Der Kampf der regierenden Volksvertreter gegen das Volk ging jedoch weiter. Die Regierungschefin dachte gar nicht daran, sich für die Interessen des Volkes und schon gar nicht bei den übrigen Länderregierungen einzusetzen. Die Parteien vereinbarten insgeheim eine Überprüfung der Festschreibung der bisherigen Rechtschreibung nach zwei Jahren. Die gescheiterte Bildungsministerin wurde durch die unbelastete Erdsiek-Rave abgelöst, die, obwohl skeptisch gegen das dritte f in Schiffahrt, unbeirrt flexibel die Unterdrückung des Volkswillens neu organisierte. Der notwendige Erlaß zur Rechtschreibung verfügte neben der gewohnten Rechtschreibung die gleichrangig zulässige Verwendung der „neuen – ohne Kennzeichnung „u (für „unerwünscht), wie davor „ü" („überholt) für die klassische Schreibung. In vielen Schulen wurde von ideologisierten GEW-Lehrern die herkömmliche Schreibung weiterhin rot angestrichen, angeblich in einigen Schulen sogar als Fehler bewertet. Zeugnisse und Beurteilungen wurden demonstrativ in der „neuen Rechtschreibung verfaßt. Der Nervenkrieg gegen die Eltern wurde verstärkt, die Schulbücher in neuer Rechtschreibung zahlreicher. Der Buchriese Bertelsmann machte den Schulen mit geheimem Einverständnis der Regierung zehntausend (als fehlerhaft unverkäufliche) Neuschreibwörterbücher zum Geschenk.
Schließlich eröffnete die Regierung eine weitere Front zur Isolierung und Einmauerung der Schulen: Da der Volksentscheid formal nur für die Schulen galt, bereitete Innenminister Wienholtz einen Erlaß zur Einführung der neuen Schreibung bei Ämtern und Behörden vor, um die Prophezeiung der Ministerpräsidentin Simonis selbsterfüllend zu verwirklichen: Die Kinder lernten in der Schule eine Schreibung, die es in der ganzen Welt nicht mehr gibt. Bald hätten die Schüler nicht einmal mehr im eigenen Bundesland in den Staatsdienst treten können. Das bewog den frisch importierten Kandidaten Volker Rühe („Alle Macht geht vom Volker aus!“), wie ein Hauptmann von Köpenick in seiner Parteizentrale aufzutreten und den Schwenk seiner Partei zur Reform einzuleiten.
Ich schrieb ihm am 19.08.99:
Sehr geehrter Herr Rühe,
vor längerer Zeit wurden von Psychologen Tests durchgeführt zur Erkundung der Widerstandsfähigkeit von Normalbürgern gegen Verführungen, an Mißhandlungen von Menschen teilzunehmen. Die Probanden mußten für „wissenschaftlich notwendige, aber völlig harmlose Experimente Patienten, die im Nachbarraum angeschnallt waren, per Knopfdruck vermeintlich unter Elektroschocks setzen, wobei deren (simulierte) Schreie nach draußen übertragen wurden. Den meisten Versuchspersonen kamen Bedenken wegen ihrer Tätigkeit erst sehr spät oder überhaupt nicht.

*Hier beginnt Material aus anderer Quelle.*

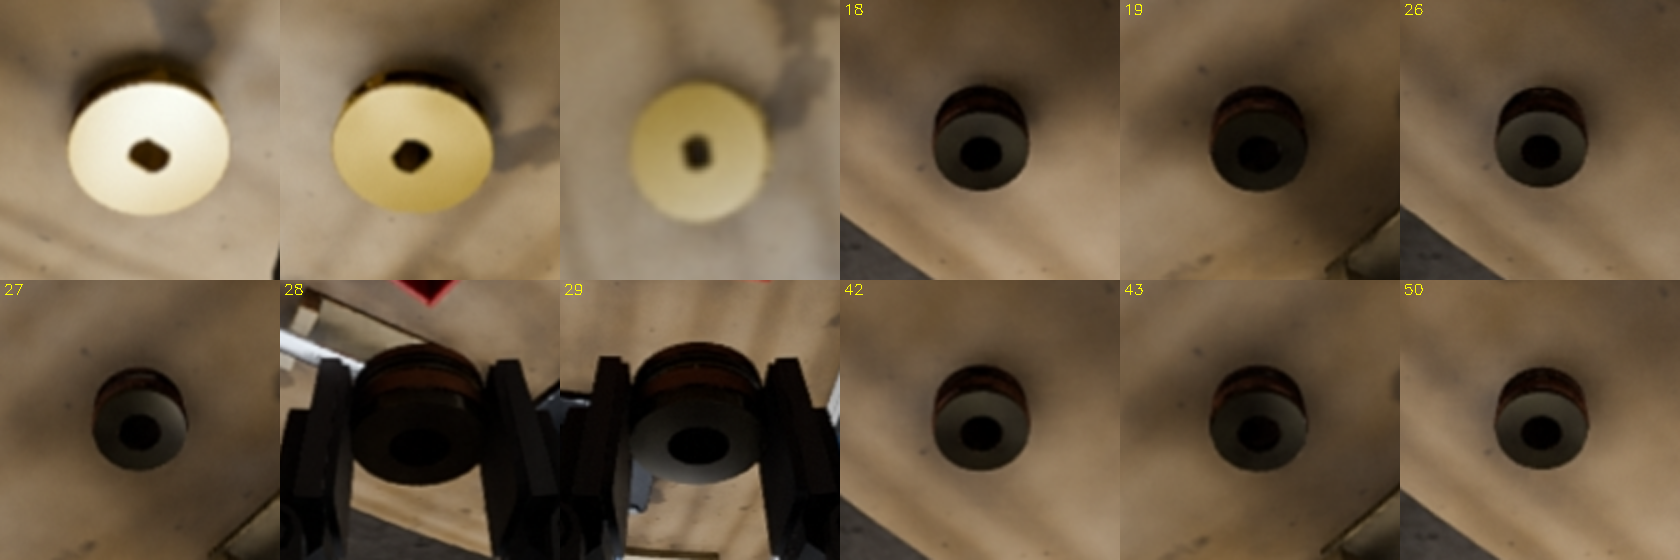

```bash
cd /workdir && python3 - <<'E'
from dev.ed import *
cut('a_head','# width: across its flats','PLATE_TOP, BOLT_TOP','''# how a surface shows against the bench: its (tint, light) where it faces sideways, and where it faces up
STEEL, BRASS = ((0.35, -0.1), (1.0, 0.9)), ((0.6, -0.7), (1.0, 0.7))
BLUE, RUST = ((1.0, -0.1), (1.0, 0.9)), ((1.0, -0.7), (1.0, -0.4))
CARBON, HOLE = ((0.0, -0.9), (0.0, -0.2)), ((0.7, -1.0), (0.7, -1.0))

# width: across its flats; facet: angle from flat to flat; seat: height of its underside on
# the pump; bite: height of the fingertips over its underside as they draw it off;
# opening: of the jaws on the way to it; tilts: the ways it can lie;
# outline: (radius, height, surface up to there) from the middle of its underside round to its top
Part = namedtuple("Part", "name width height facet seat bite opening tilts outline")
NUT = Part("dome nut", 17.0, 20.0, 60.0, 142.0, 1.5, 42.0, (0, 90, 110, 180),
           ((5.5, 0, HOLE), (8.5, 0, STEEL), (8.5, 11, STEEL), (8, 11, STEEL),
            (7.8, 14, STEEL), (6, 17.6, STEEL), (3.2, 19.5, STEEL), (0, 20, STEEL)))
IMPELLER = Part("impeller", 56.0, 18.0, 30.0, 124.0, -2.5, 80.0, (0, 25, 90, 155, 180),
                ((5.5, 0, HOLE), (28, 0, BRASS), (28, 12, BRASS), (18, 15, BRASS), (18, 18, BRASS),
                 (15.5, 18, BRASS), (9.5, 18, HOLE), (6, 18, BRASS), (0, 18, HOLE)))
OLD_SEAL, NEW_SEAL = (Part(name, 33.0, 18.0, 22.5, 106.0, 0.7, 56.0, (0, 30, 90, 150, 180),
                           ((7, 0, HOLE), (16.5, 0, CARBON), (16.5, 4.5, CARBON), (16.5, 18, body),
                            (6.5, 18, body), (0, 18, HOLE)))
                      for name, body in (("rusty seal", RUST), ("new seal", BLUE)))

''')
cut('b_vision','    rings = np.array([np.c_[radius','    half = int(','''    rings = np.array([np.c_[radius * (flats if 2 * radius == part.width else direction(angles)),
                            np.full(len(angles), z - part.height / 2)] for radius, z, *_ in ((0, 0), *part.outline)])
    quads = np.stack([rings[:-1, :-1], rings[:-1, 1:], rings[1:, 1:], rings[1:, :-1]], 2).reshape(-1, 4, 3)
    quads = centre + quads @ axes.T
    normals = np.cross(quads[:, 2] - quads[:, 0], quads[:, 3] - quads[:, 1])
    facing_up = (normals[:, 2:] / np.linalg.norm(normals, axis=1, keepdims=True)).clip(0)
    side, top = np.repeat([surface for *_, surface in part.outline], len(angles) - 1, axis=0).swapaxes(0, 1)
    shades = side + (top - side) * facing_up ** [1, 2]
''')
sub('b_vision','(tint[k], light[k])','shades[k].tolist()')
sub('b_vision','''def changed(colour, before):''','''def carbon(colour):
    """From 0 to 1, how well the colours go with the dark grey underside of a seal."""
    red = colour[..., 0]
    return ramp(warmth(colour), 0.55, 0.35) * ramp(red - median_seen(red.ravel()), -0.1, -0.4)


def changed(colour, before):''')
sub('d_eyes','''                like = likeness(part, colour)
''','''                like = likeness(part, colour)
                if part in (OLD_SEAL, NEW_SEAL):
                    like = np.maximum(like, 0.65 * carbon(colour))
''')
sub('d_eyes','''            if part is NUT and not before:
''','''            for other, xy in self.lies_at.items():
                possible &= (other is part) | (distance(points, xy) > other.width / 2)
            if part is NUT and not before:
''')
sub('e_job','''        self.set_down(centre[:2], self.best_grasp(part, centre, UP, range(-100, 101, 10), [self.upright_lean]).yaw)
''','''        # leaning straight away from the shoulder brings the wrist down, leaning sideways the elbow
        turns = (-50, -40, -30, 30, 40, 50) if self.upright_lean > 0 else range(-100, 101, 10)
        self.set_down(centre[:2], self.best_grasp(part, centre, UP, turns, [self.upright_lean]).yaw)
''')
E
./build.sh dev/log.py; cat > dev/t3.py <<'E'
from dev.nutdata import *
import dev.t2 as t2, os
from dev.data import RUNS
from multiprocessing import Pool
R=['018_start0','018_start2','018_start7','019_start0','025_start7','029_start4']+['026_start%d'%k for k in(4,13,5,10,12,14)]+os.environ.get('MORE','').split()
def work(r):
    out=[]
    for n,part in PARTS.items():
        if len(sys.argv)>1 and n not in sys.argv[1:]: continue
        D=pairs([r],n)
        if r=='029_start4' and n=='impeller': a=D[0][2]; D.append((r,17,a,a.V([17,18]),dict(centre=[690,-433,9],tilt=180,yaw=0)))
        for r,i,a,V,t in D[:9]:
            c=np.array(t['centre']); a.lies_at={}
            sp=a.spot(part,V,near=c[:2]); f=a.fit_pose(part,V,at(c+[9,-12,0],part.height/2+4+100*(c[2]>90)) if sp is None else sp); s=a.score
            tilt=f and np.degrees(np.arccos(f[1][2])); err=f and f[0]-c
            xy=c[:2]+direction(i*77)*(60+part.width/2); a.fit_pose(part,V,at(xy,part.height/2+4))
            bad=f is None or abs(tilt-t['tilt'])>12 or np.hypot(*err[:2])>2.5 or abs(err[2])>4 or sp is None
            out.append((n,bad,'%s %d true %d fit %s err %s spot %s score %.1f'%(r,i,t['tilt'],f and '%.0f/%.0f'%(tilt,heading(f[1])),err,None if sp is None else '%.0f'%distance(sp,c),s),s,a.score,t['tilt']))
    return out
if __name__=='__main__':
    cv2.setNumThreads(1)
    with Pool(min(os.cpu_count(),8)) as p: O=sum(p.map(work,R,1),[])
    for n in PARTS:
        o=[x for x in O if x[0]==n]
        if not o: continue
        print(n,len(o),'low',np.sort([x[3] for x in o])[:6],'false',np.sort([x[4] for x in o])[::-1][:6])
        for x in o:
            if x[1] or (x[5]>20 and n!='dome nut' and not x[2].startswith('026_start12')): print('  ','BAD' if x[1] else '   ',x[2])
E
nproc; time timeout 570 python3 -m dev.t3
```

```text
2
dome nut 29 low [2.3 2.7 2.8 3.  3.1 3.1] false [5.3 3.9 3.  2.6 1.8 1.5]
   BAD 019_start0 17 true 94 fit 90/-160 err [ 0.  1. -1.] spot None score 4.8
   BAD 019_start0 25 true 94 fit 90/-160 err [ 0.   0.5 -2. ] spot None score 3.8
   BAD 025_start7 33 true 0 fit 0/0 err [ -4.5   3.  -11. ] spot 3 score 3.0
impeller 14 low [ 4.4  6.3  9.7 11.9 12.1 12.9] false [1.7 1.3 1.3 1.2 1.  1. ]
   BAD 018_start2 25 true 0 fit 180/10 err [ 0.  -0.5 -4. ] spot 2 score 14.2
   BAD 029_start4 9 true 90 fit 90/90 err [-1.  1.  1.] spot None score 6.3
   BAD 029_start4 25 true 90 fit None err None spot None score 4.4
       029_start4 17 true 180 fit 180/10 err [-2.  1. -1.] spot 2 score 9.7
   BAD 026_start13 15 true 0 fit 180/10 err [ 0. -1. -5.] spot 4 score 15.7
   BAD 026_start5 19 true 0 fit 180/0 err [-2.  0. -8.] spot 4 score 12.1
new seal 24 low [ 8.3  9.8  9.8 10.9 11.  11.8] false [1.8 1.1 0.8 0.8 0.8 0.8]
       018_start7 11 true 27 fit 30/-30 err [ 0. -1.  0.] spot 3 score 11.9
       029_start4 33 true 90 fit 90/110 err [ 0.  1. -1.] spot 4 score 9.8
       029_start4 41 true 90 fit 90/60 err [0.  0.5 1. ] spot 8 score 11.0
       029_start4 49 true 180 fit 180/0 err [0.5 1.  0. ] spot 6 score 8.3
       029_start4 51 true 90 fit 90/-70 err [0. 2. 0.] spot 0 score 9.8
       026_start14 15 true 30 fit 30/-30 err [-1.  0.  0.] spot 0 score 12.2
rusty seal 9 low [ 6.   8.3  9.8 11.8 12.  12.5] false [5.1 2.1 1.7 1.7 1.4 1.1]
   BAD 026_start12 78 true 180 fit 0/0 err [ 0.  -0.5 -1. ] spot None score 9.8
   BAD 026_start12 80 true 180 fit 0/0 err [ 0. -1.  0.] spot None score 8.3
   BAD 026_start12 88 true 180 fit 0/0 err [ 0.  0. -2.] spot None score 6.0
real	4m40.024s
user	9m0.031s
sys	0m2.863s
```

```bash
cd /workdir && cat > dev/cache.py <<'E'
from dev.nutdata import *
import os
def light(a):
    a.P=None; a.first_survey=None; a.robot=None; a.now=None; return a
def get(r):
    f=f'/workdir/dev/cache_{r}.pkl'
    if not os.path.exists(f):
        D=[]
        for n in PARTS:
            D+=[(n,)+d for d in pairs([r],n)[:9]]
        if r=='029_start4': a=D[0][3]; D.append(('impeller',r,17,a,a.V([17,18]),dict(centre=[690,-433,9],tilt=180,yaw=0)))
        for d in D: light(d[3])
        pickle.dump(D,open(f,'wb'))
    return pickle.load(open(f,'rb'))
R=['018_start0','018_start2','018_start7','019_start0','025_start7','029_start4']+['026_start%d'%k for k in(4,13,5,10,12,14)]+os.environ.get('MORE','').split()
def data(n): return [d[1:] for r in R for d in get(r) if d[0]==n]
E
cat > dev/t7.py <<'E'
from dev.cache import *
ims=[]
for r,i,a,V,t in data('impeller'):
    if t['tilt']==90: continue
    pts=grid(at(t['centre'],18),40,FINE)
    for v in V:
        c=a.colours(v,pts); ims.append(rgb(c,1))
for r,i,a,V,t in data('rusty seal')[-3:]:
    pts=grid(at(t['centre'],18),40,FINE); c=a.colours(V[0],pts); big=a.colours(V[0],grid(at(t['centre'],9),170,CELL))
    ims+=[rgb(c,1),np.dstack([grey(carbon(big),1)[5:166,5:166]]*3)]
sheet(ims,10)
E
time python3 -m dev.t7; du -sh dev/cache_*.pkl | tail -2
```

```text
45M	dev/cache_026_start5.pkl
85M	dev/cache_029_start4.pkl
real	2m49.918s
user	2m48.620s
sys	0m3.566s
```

Die „Rechtschreibreform mit ihren antidemokratischen Begleitumständen ist ein ähnlicher Test für die Widerstandskraft der Politiker und Medienmächtigen gegen die Versuchung, an Mißhandlungen der Demokratie teilzunehmen. Leider ist er mit Kosten bis zu 50 Milliarden DM recht teuer....
Damit ist natürlich eine Verbindung hergestellt von den ständigen Abstumpfungen des demokratischen Empfindens der Bürger durch die Politiker im kleinen zum möglichen Zusammenbruch der Demokratie in Extremsituationen. Eine Antwort habe ich von Herrn Rühe nicht erhalten. In einer seiner Wahlkampfveranstaltungen äußerte er aber, er habe wegen seines Schwenks in der Rechtschreibfrage „Briefe mit unflätigen Beschimpfungen erhalten.
(Dies auch denjenigen in den anderen Gesprächsgruppen, die keine Gedankenverbindung von „Reform und NS-Zeit zulassen wollen.)